In this week’s Our Unlearning Hour, we discussed methods of unlearning. The question transformed from what have we learned, and what is unlearning, to how can we unlearn. Dana Luciano, a new addition to our group, shared that she believed that it had to do with a more conscious awareness of the world around us, our role with in it, and an ability to question social constructs instead of accepting them as concrete. In this reflection, she cited David Foster Wallace’s commencement address to Kenyon College, entitled “This is Water.” https://fs.blog/2012/04/david-foster-wallace-this-is-water/ The speech begins with a short anecdote about two fish swimming along, and they pass an older fish who says, “morning boys, how’s the water?” After that fish swims on, the two fish look at each other, and one asks “what is water?” The most obvious, important realities are, indeed, often the ones that are hardest to see. Learning to see them is an active process, just as unlearning is an intensely active process that requires a reconfiguration of our passively accepted construct of reality. https://www.youtube.com/watch?v=ms2BvRbjOYo
Tania Espinales Correa shared a story https://enriquedussel.com/txt/Textos_200_Obras/PyF_revolucionarios_marxistas/Relatos_viejo_Antonio-Sub_Marcos.pdf
( ” La historia de las palabras” appears in pages 62-67) and reflected on how unlearning is not the equivalent of forgetting because it is not something that happens passively. To unlearn is to learn how to be our-other-selves. It is a way to be a mirror. Tania shared how certain Maya languages reflect this idea of mirroring in their capacity as “lenguas ergativas” underscoring that “learning” or “teaching” are not unidirectional processes, but rather actions that imply and require dialogue with an other. This is the link to Walter Mignolo’s article that inspired her reflection https://osu.on.worldcat.org/oclc/5544915060
Michelle Wibbelsman pointed out that Andean languages and dynamics, in particular ritual expressions reflect a similar mirrored pattern. Tania and Michelle shared how certain exercises in the Andean Music Ensemble class attempt to put into practice some of these methods. https://sppo.osu.edu/andean-music-ensemble ; https://clas.osu.edu/outreach/andean-ensemble .
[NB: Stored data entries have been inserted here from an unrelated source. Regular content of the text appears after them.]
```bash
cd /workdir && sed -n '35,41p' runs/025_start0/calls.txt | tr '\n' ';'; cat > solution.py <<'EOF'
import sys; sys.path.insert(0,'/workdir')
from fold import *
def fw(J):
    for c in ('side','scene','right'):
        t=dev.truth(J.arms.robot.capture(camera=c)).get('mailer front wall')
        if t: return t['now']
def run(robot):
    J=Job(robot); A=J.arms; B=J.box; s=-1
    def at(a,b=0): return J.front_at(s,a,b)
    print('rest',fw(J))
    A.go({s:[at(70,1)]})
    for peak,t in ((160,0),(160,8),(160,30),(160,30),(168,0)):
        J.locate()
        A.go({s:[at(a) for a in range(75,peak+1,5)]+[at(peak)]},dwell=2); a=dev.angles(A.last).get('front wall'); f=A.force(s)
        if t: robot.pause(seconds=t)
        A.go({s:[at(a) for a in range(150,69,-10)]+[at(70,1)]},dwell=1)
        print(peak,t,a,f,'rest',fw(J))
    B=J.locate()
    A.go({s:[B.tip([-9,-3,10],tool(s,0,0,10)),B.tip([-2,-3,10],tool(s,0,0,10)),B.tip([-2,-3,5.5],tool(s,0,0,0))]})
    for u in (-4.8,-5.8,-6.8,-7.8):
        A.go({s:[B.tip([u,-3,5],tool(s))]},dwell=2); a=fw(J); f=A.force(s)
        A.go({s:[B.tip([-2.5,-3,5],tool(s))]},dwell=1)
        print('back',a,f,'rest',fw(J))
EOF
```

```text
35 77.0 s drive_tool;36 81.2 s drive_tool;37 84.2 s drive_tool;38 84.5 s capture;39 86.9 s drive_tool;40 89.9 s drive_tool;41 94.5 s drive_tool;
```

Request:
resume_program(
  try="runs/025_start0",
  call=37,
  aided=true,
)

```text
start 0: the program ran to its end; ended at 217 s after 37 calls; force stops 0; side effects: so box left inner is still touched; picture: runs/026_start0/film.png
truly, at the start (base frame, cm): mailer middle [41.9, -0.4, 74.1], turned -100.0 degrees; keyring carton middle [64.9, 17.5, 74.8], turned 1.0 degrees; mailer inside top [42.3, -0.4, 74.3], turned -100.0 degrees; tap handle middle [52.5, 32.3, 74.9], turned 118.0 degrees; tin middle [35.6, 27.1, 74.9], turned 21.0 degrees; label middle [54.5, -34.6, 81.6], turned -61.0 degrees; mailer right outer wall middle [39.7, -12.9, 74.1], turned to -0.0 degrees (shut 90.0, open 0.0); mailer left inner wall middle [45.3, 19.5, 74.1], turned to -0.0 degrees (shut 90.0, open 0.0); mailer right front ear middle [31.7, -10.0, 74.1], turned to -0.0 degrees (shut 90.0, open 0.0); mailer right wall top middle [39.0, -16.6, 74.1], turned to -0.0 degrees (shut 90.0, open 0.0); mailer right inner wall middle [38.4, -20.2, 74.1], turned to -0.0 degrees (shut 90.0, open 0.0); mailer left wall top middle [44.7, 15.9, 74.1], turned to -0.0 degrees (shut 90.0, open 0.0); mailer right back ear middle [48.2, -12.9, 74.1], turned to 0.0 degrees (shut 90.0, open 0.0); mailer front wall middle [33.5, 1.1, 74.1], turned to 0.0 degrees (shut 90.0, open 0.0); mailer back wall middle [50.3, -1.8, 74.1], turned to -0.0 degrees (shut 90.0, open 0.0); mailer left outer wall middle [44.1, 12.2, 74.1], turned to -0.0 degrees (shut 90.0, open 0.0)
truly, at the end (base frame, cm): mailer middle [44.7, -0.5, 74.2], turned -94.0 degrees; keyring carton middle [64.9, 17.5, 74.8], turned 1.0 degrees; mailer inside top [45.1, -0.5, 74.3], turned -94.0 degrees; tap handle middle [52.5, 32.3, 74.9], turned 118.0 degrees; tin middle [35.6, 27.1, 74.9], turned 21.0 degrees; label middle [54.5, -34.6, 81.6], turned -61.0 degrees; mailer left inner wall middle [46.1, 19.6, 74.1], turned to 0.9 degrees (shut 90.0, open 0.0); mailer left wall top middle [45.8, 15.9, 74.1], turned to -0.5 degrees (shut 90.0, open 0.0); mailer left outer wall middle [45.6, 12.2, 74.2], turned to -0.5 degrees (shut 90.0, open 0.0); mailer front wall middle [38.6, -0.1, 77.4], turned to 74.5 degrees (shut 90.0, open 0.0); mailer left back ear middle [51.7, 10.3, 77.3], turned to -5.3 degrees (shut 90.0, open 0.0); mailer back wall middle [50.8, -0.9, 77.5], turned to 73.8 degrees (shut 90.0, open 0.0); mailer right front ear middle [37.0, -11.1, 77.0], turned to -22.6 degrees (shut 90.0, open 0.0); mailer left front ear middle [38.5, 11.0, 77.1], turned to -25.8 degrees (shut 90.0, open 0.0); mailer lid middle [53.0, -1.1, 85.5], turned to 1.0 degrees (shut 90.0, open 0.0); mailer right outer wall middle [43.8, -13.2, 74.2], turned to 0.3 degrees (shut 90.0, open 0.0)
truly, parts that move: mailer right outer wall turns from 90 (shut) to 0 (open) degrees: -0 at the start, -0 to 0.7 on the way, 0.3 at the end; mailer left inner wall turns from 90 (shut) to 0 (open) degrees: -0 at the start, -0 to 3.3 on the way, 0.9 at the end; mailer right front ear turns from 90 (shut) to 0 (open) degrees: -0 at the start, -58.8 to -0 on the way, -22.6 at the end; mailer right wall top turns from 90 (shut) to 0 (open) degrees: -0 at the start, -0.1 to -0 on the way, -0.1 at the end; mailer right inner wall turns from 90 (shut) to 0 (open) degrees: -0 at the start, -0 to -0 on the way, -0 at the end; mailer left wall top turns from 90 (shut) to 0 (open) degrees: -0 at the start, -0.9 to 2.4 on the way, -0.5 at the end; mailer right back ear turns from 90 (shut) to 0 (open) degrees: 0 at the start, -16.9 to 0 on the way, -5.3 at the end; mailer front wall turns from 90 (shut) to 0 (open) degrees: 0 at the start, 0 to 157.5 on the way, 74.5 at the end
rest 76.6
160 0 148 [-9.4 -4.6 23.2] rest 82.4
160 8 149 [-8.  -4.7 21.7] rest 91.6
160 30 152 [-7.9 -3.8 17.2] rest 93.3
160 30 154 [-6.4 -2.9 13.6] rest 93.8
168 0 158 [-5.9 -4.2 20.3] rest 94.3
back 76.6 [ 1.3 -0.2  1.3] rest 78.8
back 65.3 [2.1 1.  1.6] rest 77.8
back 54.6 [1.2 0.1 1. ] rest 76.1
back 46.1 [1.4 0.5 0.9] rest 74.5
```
Ann Hidalgo reflected on the fact that unlearning as part of decolonial methods is not so much about changing habits, but more humbly, at least at the beginning, about recognizing patterns and rendering explicit our cultural habits. Along these lines we referenced the Pachaysana Institute’s approach to “rehearsing change” as a necessary step prior to implementing change https://www.pachaysana.org/copy-of-projects-1 (“Rehearsing Change” is an OSU study abroad program in Amazonia https://educationabroad.osu.edu/index.cfm?FuseAction=Programs.ViewProgram&Program_ID=10314 )
Over the weekend, Pamela Espinosa de los Monteros, Eric Johnson, Stephanie Porrata and Michelle Wibbelsman participated in the ONE Community Conference with a K-12 workshop “Portals to the Past and Present: Instructional pedagogy with primary sources” featuring the Rare Books and Manuscripts Cervantes Collection and the Andean and Amazonian Cultural Artifact Collection https://guides.osu.edu/onecommunity2020
The next meeting of Our Unlearning Hour will take place on Friday, February 14, 9:30-10:30 in the Heirloom Café (Wexner Center for the Arts). We will have the pleasure of having Dr. Subhendu Ghosh from the University of Delhi join us for the conversation.